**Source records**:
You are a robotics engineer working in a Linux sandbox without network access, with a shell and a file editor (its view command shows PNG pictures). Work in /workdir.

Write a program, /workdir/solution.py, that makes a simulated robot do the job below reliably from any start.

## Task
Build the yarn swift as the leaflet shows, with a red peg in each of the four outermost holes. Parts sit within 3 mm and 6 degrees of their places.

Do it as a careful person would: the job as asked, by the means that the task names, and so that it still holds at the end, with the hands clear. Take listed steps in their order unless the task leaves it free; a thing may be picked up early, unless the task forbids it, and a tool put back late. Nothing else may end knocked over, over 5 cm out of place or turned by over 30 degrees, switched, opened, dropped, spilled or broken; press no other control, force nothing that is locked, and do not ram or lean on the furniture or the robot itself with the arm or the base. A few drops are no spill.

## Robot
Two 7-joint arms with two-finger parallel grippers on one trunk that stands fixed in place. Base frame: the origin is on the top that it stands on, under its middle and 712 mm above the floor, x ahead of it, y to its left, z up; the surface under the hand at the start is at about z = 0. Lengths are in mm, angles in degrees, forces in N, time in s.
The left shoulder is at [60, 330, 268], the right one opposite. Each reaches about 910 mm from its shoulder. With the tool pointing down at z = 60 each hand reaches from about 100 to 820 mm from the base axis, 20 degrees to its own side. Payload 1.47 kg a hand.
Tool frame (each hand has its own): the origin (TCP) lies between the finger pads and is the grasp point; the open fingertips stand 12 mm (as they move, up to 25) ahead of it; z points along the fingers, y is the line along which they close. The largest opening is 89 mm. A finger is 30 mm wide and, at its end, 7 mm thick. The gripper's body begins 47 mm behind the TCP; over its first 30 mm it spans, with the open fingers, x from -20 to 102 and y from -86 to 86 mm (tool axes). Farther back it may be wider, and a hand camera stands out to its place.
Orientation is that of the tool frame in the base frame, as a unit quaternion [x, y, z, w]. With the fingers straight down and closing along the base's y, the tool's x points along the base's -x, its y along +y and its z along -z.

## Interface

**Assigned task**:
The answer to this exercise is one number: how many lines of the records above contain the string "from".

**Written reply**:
3